For years, researchers have labeled children with specific learning disabilities with many names- word blindness, dyslexia, minimal brain damage, minimal cerebral dysfunction, hyperactivity, and nearly 130 other terms used synonymously to describe this general syndrome.
The term specific learning disability (SLD) was invented in 1963 to describe these children of normal to above-average intelligence. Without any physical deficits or primary emotional disturbance, they have difficulty acquiring basic language skills. This syndrome was clearly identified in 1925 by neuropsychiatrist Samuel Orton, and even as early as 1896 by English scientists Morgan and Kerr.

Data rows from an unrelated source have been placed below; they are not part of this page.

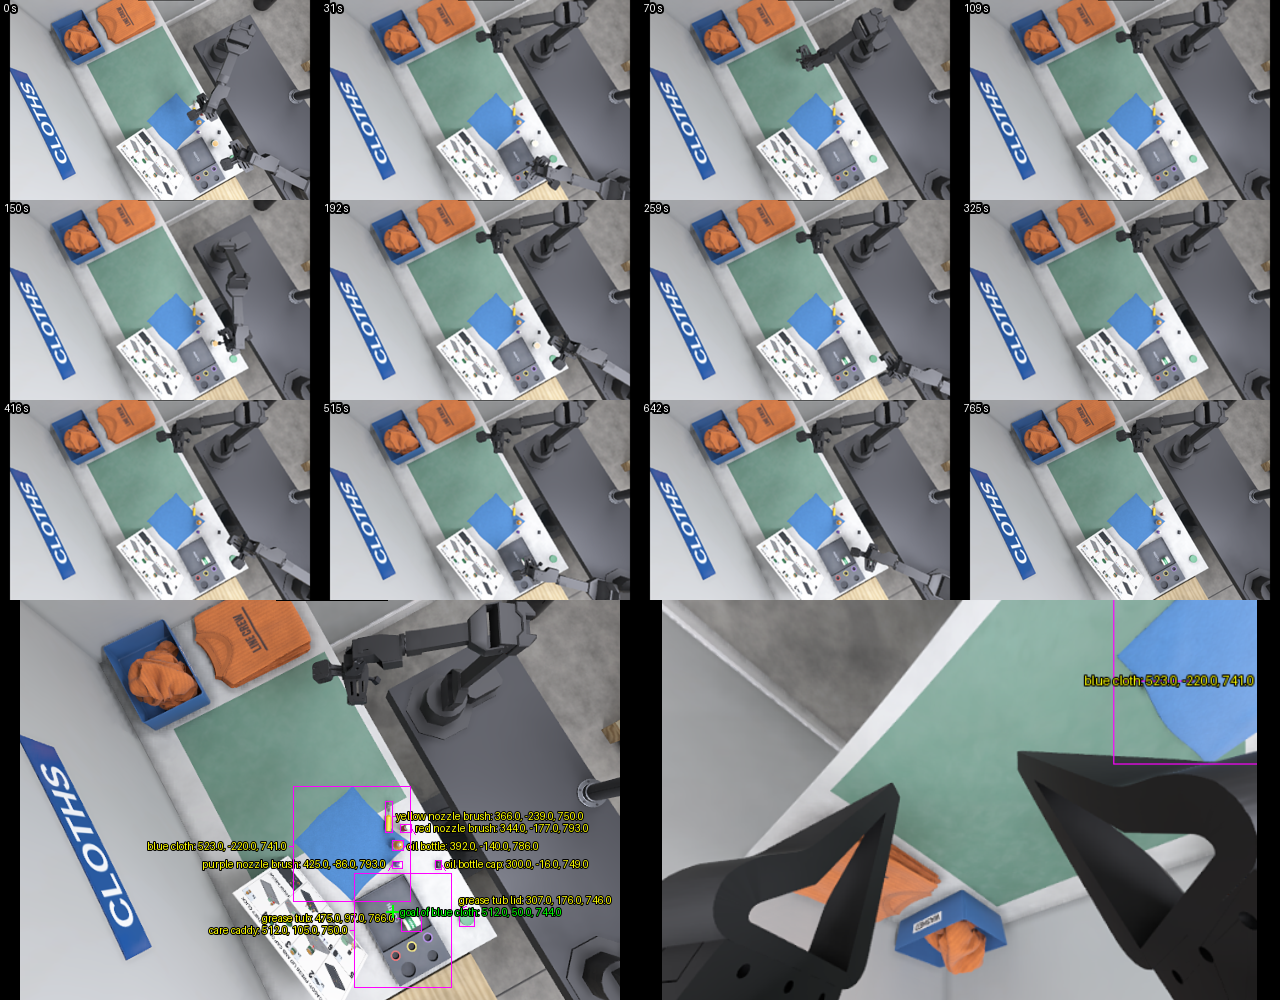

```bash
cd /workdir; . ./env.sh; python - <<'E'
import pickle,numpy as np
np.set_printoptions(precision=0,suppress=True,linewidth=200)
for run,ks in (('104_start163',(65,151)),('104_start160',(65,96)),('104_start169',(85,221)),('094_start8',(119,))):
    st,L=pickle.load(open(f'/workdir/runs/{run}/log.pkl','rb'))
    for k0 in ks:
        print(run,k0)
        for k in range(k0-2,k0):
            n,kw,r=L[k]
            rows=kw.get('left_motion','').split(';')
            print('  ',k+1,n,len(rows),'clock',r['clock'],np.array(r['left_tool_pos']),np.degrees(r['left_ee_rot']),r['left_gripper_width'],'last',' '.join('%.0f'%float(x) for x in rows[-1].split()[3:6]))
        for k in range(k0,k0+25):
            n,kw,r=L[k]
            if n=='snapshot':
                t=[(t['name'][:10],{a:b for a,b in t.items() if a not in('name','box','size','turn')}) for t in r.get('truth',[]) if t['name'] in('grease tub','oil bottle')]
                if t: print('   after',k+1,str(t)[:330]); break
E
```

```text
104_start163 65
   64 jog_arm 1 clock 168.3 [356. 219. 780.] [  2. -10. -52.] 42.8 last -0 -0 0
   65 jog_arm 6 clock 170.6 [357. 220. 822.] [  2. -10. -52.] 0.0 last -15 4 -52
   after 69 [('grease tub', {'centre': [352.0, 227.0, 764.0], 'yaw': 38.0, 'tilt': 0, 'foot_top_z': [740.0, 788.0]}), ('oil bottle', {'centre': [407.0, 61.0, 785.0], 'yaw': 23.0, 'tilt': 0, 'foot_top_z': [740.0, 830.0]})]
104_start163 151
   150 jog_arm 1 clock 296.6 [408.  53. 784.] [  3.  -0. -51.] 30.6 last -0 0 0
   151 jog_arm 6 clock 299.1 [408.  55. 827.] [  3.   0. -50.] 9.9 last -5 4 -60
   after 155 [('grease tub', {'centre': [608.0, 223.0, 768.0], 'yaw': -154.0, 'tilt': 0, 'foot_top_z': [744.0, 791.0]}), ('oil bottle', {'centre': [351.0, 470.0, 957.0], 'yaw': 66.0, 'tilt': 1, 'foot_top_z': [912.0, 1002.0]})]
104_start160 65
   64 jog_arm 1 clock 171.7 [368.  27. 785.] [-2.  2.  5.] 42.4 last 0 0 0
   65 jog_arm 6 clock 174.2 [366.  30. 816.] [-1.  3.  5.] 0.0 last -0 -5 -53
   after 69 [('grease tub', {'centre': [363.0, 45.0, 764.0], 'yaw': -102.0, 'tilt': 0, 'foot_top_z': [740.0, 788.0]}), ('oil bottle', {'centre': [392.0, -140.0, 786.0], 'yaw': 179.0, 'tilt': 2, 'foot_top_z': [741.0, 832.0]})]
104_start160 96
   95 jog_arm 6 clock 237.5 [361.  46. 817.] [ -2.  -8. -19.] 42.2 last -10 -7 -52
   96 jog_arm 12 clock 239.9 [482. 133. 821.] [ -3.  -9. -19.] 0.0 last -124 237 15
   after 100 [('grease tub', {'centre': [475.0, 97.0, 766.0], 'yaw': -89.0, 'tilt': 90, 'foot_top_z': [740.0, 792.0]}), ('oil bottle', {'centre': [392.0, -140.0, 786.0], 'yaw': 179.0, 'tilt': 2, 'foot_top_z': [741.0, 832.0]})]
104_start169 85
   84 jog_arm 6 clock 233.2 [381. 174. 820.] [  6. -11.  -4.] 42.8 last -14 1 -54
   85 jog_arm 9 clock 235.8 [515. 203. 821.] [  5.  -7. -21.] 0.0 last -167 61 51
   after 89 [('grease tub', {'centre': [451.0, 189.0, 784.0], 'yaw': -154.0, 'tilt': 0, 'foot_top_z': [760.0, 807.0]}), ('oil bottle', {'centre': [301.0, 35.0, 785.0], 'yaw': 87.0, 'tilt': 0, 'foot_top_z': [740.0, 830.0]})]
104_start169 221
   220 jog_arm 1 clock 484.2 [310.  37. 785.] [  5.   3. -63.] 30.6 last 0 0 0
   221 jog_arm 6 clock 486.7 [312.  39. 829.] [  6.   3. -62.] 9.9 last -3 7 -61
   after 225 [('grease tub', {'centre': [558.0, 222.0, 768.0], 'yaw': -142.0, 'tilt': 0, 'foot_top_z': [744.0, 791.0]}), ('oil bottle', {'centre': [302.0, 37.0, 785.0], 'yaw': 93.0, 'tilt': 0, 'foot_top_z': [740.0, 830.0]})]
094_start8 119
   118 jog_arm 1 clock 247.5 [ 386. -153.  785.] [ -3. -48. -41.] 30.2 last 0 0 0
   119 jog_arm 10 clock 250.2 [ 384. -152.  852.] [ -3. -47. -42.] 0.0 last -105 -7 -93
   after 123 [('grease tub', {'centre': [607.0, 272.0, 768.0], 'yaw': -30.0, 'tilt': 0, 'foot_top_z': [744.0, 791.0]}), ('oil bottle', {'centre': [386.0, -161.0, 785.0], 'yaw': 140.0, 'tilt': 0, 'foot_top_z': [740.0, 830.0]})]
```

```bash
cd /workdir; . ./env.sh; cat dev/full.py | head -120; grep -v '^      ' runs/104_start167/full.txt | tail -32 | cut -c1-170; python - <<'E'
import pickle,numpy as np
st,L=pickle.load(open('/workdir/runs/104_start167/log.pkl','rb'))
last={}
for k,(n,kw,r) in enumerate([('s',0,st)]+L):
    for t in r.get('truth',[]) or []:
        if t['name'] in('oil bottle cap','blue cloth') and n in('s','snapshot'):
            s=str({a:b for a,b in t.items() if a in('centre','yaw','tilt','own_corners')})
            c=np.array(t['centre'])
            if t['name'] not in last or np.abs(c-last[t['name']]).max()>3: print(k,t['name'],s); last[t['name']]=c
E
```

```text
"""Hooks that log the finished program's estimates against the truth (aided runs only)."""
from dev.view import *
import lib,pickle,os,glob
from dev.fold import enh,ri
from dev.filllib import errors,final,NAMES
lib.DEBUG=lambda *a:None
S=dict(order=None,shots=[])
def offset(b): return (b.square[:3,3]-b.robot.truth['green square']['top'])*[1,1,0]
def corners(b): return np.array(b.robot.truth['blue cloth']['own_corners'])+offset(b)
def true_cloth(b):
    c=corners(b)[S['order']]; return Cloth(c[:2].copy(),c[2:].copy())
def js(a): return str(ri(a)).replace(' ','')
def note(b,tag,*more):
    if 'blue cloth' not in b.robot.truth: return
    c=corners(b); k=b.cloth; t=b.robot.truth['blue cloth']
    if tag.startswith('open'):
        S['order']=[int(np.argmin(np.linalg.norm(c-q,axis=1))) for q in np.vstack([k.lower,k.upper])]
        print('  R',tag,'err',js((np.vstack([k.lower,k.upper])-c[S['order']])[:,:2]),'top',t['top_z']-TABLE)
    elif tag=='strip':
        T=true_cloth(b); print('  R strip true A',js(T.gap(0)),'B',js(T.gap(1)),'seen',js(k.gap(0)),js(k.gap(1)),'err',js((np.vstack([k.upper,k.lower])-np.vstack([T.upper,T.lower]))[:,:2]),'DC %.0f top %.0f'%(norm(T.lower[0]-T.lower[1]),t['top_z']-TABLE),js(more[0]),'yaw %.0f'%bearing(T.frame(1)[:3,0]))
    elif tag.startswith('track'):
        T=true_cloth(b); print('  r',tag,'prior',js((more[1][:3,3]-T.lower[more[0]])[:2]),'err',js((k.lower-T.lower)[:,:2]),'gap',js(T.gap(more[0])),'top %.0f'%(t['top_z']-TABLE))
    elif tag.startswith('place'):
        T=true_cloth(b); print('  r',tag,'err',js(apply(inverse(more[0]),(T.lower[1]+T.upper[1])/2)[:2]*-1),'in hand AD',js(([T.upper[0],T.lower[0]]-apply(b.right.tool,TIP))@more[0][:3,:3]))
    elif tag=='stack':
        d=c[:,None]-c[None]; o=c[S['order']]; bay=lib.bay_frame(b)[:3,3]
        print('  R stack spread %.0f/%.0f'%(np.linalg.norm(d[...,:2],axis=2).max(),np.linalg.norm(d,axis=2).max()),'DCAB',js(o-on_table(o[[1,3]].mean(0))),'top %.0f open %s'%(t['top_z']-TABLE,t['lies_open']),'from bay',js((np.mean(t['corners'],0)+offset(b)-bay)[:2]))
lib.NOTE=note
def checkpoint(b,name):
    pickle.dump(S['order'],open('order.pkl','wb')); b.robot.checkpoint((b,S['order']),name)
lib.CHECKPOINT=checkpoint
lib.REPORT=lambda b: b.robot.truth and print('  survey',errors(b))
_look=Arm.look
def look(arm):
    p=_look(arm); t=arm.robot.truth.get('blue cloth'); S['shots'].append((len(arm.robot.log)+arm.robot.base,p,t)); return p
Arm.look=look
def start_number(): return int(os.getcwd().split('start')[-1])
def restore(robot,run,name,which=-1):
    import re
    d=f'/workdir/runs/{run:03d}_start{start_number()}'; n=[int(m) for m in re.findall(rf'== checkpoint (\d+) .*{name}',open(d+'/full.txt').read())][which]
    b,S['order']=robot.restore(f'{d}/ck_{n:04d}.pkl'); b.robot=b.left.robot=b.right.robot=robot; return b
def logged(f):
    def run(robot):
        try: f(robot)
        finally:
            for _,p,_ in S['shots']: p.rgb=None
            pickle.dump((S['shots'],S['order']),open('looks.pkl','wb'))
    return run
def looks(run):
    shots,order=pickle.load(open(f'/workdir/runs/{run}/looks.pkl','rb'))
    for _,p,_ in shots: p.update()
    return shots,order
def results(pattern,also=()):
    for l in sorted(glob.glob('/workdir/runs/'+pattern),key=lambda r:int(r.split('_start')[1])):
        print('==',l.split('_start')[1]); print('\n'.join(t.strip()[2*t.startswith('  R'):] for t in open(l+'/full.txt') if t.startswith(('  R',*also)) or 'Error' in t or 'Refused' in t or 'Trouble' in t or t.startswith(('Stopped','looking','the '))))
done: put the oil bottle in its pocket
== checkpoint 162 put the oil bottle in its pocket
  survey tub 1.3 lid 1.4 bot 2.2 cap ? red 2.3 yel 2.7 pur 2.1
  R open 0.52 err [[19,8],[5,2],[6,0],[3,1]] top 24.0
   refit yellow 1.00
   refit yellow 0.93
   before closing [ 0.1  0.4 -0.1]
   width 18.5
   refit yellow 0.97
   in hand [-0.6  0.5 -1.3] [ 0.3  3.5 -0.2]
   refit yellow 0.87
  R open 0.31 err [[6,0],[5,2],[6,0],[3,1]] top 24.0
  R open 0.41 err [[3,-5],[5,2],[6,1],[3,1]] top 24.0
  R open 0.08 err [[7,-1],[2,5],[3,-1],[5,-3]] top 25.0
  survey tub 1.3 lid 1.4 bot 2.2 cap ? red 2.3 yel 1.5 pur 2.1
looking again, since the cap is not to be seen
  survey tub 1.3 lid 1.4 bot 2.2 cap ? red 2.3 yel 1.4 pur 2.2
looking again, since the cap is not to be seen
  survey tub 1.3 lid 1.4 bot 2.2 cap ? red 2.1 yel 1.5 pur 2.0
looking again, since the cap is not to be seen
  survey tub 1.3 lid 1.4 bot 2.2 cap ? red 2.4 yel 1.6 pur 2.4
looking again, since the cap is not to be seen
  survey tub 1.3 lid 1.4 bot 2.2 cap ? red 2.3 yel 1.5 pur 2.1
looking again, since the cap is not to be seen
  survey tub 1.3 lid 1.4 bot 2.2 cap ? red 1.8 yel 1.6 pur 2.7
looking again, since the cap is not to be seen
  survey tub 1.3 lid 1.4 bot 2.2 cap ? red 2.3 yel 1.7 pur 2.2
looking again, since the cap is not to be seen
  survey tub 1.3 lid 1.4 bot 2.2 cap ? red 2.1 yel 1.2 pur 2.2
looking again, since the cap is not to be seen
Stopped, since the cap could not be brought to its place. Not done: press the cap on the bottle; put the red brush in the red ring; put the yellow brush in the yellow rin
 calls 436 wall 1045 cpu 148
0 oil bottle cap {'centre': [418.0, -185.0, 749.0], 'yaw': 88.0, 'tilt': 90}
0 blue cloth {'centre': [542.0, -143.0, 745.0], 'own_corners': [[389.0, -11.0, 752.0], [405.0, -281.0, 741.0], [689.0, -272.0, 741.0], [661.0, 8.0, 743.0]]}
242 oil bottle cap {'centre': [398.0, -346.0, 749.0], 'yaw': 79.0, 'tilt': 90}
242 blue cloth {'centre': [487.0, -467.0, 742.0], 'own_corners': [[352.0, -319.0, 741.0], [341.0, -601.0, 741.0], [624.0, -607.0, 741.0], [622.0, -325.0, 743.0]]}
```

SLDs are often misunderstood s a single condition that causes a person to reverse letters and read backwards. Dyslexia, a term used to identify this phenomenon, describes only one way learning problems may appear. SLDs may also appear solely or jointly in spelling, math, organization, or motor performance such as handwriting. The pattern for each person is different.
Most experts agree that SLD refers to children who learn through the different way and not those who are unable, unlikely, or unwilling to learn. But because the handicapping condition is invisible, the person remains undiagnosed, mislabeled as a bad or difficult child/student.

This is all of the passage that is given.